Ancak, bu kez durum farklıdır, ağlamakta olduğum, kendi çaresizliğimdir...

İşte bir başka film... Ümitsiz insanların birbirlerine tutunmaları, hangi boyutlara kadar gidebilirin yanıtını araştırabileceğimiz iyi bir örnek... Bilmem kaçıncı kez yeniden seyrettim:

Fransız Devrimi'nin 200. yıl kutlamaları için restore edilmeye başlanan Paris'in en eski köprüsü Pont-Neuf, sokağa düşmüş alkolik bir sirk cambazı olan genç Alex'e ev sahipliği yapmaktadır. Başarısız bir ilişkinin ardından çektiği üzüntünün giderek körleştirdiği güzel ressam Michèle sokaklarda Alex'le karşılaşır.

Michèle, Alex, diğer bir evsiz olan Hans ile birlikte Pont-Neuf'te umarsız bir hayata başlar. Michèle'in görme duyusu giderek azalırken Alex'e olan bağı da artar.

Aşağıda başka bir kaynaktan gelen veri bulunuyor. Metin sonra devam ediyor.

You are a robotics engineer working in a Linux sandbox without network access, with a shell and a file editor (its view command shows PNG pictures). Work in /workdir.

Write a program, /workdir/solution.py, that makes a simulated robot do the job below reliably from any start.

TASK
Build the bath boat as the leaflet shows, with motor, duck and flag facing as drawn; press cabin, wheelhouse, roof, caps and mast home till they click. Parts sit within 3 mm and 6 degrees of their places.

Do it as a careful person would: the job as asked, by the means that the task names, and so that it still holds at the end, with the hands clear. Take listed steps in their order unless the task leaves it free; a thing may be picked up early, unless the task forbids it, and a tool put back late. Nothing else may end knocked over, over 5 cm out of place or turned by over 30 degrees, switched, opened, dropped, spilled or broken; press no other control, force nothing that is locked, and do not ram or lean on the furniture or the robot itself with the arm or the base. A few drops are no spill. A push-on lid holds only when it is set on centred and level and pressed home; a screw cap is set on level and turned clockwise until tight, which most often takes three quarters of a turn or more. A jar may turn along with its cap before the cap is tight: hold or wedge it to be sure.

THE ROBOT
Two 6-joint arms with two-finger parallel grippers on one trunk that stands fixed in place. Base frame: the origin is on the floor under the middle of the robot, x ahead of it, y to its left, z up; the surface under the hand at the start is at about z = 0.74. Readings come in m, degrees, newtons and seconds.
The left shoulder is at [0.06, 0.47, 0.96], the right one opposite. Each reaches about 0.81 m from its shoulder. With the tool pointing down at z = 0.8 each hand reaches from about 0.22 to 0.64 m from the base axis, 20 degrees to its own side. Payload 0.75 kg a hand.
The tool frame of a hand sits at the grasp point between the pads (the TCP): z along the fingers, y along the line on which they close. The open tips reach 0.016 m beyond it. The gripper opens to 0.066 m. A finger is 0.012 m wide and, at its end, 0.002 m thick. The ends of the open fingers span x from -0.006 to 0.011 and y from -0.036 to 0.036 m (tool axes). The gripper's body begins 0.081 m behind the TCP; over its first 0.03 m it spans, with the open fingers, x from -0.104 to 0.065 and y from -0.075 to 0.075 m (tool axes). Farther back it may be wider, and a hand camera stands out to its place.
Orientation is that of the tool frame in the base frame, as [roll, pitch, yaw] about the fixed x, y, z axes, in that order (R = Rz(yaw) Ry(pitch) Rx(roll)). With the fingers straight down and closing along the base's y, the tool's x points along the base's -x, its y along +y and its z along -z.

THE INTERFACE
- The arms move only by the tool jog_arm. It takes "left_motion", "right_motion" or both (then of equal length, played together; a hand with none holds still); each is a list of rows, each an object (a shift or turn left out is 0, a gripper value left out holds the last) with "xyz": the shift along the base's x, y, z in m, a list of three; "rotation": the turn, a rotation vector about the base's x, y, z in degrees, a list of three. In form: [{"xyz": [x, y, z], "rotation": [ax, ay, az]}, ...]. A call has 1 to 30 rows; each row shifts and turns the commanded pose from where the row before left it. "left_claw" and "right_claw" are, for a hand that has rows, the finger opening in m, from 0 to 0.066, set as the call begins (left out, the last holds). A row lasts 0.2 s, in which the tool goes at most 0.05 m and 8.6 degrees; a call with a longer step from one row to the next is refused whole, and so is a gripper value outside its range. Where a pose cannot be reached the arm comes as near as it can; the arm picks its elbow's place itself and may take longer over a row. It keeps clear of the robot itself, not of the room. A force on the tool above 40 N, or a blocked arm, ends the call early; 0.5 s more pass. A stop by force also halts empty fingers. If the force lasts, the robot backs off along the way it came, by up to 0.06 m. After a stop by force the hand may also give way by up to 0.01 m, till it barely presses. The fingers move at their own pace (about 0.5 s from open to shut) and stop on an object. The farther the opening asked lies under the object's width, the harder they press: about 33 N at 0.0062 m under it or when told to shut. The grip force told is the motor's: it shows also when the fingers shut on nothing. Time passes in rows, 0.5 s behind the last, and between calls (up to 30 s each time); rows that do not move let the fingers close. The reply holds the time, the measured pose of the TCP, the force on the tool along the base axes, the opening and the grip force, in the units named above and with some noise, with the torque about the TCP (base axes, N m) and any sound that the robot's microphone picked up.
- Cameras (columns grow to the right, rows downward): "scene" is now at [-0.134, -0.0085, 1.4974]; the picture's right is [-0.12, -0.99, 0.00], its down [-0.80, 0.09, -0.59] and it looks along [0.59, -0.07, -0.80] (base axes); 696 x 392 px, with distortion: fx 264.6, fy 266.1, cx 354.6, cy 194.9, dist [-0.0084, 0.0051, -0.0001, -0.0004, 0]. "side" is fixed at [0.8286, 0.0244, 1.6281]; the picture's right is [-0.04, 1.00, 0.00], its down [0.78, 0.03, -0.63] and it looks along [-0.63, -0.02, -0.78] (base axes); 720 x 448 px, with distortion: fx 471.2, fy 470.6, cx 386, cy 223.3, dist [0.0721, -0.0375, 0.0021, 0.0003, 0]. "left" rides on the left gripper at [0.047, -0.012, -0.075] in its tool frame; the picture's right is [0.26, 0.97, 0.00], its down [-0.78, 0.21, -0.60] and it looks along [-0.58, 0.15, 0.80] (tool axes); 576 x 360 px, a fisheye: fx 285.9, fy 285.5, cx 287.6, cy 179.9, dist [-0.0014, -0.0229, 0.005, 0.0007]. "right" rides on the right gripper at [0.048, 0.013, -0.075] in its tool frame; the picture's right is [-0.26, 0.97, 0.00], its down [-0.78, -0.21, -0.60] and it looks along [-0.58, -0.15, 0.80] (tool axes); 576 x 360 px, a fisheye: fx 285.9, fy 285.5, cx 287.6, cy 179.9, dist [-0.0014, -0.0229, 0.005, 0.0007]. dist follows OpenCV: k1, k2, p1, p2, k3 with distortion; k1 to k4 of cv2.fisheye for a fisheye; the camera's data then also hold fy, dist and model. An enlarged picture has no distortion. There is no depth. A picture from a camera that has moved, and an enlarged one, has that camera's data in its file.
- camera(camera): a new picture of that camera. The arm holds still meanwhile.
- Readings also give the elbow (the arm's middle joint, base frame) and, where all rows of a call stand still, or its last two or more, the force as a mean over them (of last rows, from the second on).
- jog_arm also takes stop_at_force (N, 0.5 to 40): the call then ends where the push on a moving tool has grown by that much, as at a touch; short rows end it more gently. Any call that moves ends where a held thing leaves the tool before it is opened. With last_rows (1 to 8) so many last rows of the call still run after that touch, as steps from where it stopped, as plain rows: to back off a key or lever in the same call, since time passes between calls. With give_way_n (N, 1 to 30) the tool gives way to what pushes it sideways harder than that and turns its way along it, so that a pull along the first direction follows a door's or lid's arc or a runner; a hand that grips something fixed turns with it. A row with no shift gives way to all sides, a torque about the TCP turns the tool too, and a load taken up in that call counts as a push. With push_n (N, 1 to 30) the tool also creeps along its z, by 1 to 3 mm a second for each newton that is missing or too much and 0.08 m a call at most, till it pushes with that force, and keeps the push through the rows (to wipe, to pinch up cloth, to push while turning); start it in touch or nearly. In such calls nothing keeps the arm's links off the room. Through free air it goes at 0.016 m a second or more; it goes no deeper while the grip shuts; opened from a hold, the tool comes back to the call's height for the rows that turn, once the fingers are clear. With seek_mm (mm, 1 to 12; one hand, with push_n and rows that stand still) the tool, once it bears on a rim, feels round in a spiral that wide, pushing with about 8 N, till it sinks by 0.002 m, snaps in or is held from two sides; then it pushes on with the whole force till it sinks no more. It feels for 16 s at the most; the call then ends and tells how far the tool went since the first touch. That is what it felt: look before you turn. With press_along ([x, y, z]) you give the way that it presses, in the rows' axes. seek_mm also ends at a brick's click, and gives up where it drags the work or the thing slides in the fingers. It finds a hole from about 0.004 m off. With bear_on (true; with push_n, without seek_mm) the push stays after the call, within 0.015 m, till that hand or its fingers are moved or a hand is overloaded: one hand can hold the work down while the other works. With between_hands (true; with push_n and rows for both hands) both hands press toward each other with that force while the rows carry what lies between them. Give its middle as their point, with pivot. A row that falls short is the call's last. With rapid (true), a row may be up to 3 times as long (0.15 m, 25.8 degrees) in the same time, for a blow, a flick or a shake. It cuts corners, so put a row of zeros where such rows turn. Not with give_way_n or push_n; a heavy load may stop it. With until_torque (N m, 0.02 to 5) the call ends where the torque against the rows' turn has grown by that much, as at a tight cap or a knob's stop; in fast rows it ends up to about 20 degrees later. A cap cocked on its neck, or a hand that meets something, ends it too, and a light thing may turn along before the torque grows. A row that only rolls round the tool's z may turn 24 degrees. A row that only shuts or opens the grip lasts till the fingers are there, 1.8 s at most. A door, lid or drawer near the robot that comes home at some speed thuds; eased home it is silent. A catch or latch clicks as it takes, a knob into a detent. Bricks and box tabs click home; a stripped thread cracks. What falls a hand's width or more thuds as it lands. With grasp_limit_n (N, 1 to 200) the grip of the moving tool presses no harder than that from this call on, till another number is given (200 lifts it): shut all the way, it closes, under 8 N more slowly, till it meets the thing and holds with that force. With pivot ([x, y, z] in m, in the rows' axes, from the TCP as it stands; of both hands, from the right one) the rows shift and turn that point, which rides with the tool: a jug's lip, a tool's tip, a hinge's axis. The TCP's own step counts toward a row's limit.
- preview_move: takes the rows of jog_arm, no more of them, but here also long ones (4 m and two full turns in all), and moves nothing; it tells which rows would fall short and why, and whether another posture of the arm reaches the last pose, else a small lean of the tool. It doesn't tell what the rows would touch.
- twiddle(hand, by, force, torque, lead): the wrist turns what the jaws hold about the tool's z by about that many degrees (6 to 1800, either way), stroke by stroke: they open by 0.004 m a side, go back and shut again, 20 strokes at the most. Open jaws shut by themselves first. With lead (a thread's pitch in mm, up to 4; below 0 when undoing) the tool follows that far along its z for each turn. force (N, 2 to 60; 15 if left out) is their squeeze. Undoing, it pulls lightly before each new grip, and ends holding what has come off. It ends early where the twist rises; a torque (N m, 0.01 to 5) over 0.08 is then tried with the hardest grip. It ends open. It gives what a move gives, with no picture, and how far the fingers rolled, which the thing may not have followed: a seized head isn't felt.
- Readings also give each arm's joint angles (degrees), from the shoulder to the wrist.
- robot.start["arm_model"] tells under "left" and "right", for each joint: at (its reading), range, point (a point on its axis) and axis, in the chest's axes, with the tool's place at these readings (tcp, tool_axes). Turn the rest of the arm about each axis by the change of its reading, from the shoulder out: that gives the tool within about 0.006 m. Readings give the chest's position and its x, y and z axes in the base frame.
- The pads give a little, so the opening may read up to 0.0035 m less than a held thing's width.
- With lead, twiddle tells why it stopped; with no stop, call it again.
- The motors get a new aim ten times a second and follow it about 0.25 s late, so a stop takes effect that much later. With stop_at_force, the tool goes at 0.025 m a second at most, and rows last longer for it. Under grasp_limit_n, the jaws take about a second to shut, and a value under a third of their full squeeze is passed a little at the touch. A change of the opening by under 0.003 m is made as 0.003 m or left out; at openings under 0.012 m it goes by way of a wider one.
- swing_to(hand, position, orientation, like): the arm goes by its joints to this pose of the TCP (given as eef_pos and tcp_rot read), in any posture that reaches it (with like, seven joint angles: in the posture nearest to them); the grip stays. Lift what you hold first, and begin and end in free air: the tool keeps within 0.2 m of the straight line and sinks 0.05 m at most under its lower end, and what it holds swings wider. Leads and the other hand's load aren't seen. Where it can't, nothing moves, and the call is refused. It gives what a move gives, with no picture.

Alex de genç kıza fena halde tutulmuştur ve hastalığının tedavisi mümkün olduğu halde, bencilce de olsa kızın sokaktaki yaşamdan kopmasını istemez...

Yönetmen Leos Carax'ın 1991 tarihli filmi, sığınılacak köprüüstü veya altlarını, çaresizlikleri gözyaşlarına dönüştürmektedir...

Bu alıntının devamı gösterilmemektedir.